WASHINGTON – A proposed $10 million loan to the Greater Cumberland Regional Airport took a backseat to the Clinton scandal on Capitol Hill Thursday.
A House Judiciary subcommittee canceled its hearing on the airport because it was tied up all day debating whether to release President Clinton’s deposition tapes.
“This is just an example of how destructive it [the Clinton scandal] is,” said Rep. Roscoe Bartlett, R-Frederick. “We can’t get the loan until this hearing takes place.”
The Greater Cumberland Regional Airport is losing about $350,000 a year and needs the federal loan for an expansion that airport officials hope will help them become self-sufficient.
But the Department of Agriculture has refused to approve the loan because the airport, which is owned by Maryland, is located in West Virginia. The Constitution demands that Congress ratifies a bi-state compact to govern the airport before it can get federal funding, the department said.
The airport has been governed since 1976 by the Potomac Highlands Airport Authority, a bi-state agency, but that compact has not been approved by Congress.
That was not a problem until the airport authority attempted to fund a 20-year, $10 million airport expansion program.
“We need the money to build 20 hangars because we have a waiting list for two dozen aircraft,” for the airport, said James G. Stahl, chairman of the airport authority.
The airport, built in 1944, was located three miles south of Cumberland in West Virginia because the “flattest area around Cumberland happened to be in West Virginia,” said Stahl.
He said the airport is now losing $350,000 annually, but the loan could help it out of its financial troubles.
“The idea is to get the airport to be self-sufficient,” he said.

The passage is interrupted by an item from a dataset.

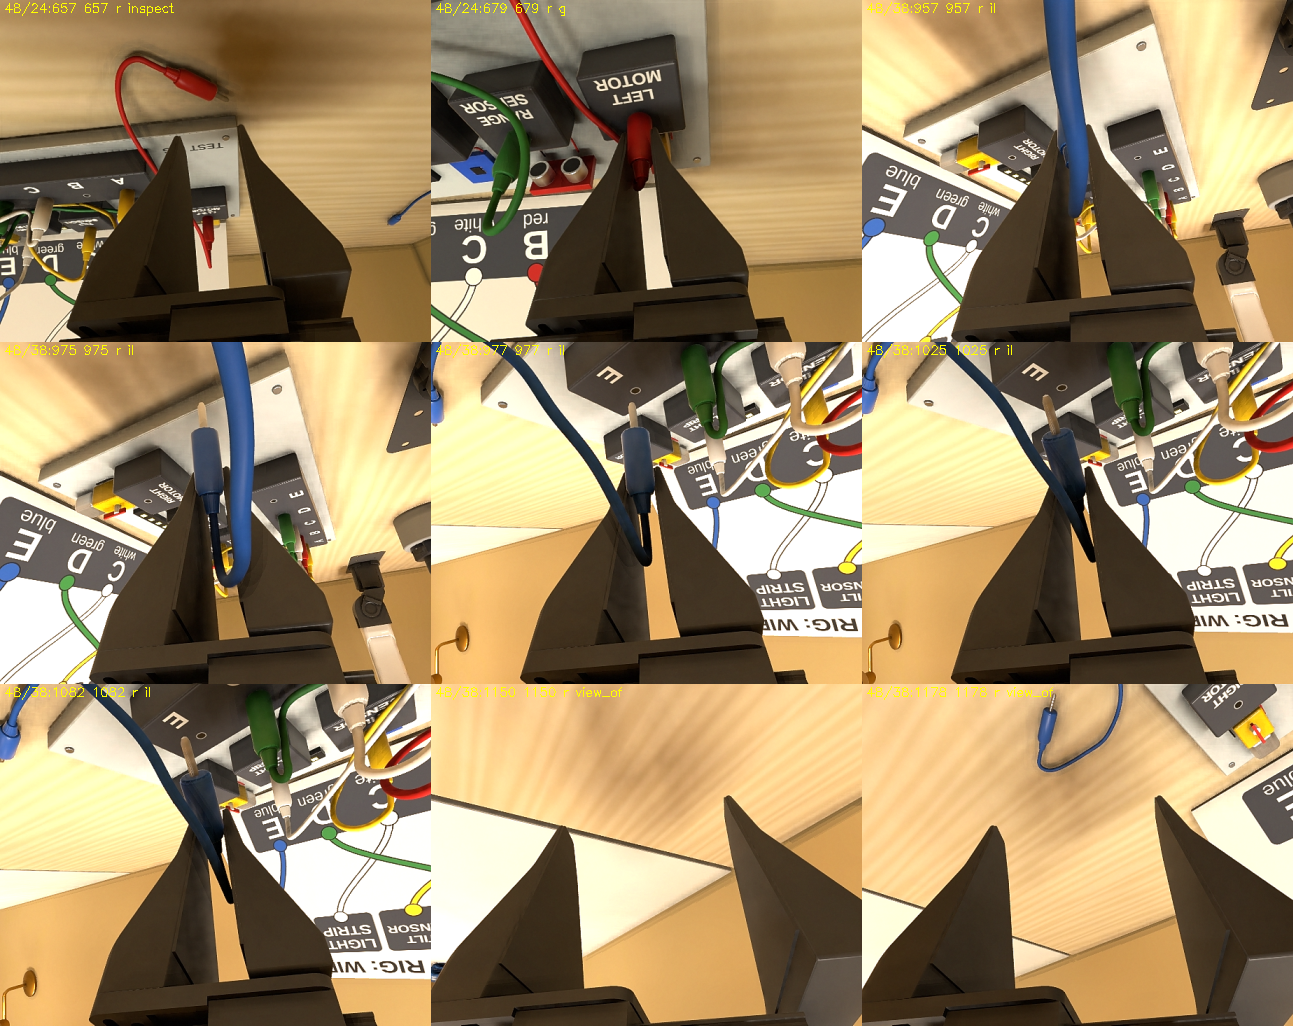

Bartlett said the resolution does not face any opposition and it should pass easily, if and when the Judiciary Committee finds the time to hear it.
“It is difficult for us to legislate because attention focused on this [Clinton] issue gets in the way of other legislation,” said Bartlett. “We can’t get the loan until this hearing takes place.”
Thursday’s planned hearing before the House Judiciary Subcommittee on Commercial and Administrative Law has not been rescheduled but Bartlett said he expects it to take place in the next couple of weeks.